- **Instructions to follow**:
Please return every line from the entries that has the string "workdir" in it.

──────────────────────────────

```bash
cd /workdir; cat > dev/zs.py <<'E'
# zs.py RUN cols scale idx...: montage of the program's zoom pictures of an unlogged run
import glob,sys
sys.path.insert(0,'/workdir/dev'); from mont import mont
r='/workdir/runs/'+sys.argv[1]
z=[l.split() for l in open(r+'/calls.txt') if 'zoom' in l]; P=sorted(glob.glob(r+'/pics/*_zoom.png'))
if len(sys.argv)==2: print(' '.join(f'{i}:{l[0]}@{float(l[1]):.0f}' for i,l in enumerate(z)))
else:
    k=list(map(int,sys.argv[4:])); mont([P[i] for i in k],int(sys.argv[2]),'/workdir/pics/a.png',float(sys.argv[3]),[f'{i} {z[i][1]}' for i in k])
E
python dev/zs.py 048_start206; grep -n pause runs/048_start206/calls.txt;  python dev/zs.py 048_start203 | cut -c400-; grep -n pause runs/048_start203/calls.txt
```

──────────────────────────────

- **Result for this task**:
cd /workdir; cat > dev/zs.py <<'E'
sys.path.insert(0,'/workdir/dev'); from mont import mont
r='/workdir/runs/'+sys.argv[1]
    k=list(map(int,sys.argv[4:])); mont([P[i] for i in k],int(sys.argv[2]),'/workdir/pics/a.png',float(sys.argv[3]),[f'{i} {z[i][1]}' for i in k])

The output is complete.